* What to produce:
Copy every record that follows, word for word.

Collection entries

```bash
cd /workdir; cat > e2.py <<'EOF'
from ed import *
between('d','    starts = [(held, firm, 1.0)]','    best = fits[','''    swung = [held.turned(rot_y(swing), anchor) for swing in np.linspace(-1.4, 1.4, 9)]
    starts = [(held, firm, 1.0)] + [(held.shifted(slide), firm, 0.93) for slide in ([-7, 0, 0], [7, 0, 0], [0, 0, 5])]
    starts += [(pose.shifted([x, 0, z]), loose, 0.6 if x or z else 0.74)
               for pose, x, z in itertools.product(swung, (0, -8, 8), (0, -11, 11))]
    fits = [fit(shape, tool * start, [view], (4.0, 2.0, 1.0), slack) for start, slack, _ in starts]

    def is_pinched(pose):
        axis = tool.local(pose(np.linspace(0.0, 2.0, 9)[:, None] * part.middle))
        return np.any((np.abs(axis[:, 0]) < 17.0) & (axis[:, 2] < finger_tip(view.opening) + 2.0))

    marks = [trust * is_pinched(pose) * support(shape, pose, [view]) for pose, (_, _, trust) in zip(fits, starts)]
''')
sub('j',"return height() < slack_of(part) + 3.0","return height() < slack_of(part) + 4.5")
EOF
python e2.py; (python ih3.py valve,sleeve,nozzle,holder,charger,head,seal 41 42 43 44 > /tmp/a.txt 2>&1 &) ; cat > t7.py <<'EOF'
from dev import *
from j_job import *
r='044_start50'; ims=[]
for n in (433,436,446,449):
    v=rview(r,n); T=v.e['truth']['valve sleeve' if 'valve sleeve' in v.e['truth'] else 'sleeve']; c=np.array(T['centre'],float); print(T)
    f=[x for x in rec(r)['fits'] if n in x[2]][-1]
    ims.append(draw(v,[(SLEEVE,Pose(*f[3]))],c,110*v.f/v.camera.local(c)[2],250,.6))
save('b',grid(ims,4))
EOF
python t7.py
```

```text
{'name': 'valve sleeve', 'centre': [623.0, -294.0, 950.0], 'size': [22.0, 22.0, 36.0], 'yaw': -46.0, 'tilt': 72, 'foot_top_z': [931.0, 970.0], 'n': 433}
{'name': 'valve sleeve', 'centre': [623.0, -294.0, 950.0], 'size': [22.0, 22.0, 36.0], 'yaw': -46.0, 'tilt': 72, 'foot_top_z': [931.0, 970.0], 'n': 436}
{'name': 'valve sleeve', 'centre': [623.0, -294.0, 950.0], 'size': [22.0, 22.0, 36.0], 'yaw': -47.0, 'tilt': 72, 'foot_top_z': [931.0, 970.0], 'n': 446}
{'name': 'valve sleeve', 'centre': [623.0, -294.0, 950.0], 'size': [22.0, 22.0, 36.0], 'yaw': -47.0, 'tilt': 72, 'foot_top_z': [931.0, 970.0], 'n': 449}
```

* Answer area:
```bash
cd /workdir; cat > e2.py <<'EOF'
from ed import *
between('d','    starts = [(held, firm, 1.0)]','    best = fits[','''    swung = [held.turned(rot_y(swing), anchor) for swing in np.linspace(-1.4, 1.4, 9)]
    starts = [(held, firm, 1.0)] + [(held.shifted(slide), firm, 0.93) for slide in ([-7, 0, 0], [7, 0, 0], [0, 0, 5])]
    starts += [(pose.shifted([x, 0, z]), loose, 0.6 if x or z else 0.74)
               for pose, x, z in itertools.product(swung, (0, -8, 8), (0, -11, 11))]
    fits = [fit(shape, tool * start, [view], (4.0, 2.0, 1.0), slack) for start, slack, _ in starts]

    def is_pinched(pose):
        axis = tool.local(pose(np.linspace(0.0, 2.0, 9)[:, None] * part.middle))
        return np.any((np.abs(axis[:, 0]) < 17.0) & (axis[:, 2] < finger_tip(view.opening) + 2.0))

    marks = [trust * is_pinched(pose) * support(shape, pose, [view]) for pose, (_, _, trust) in zip(fits, starts)]
''')
sub('j',"return height() < slack_of(part) + 3.0","return height() < slack_of(part) + 4.5")
EOF
python e2.py; (python ih3.py valve,sleeve,nozzle,holder,charger,head,seal 41 42 43 44 > /tmp/a.txt 2>&1 &) ; cat > t7.py <<'EOF'
from dev import *
from j_job import *
r='044_start50'; ims=[]
for n in (433,436,446,449):
    v=rview(r,n); T=v.e['truth']['valve sleeve' if 'valve sleeve' in v.e['truth'] else 'sleeve']; c=np.array(T['centre'],float); print(T)
    f=[x for x in rec(r)['fits'] if n in x[2]][-1]
    ims.append(draw(v,[(SLEEVE,Pose(*f[3]))],c,110*v.f/v.camera.local(c)[2],250,.6))
save('b',grid(ims,4))
EOF
python t7.py
```

```text
{'name': 'valve sleeve', 'centre': [623.0, -294.0, 950.0], 'size': [22.0, 22.0, 36.0], 'yaw': -46.0, 'tilt': 72, 'foot_top_z': [931.0, 970.0], 'n': 433}
{'name': 'valve sleeve', 'centre': [623.0, -294.0, 950.0], 'size': [22.0, 22.0, 36.0], 'yaw': -46.0, 'tilt': 72, 'foot_top_z': [931.0, 970.0], 'n': 436}
{'name': 'valve sleeve', 'centre': [623.0, -294.0, 950.0], 'size': [22.0, 22.0, 36.0], 'yaw': -47.0, 'tilt': 72, 'foot_top_z': [931.0, 970.0], 'n': 446}
{'name': 'valve sleeve', 'centre': [623.0, -294.0, 950.0], 'size': [22.0, 22.0, 36.0], 'yaw': -47.0, 'tilt': 72, 'foot_top_z': [931.0, 970.0], 'n': 449}
```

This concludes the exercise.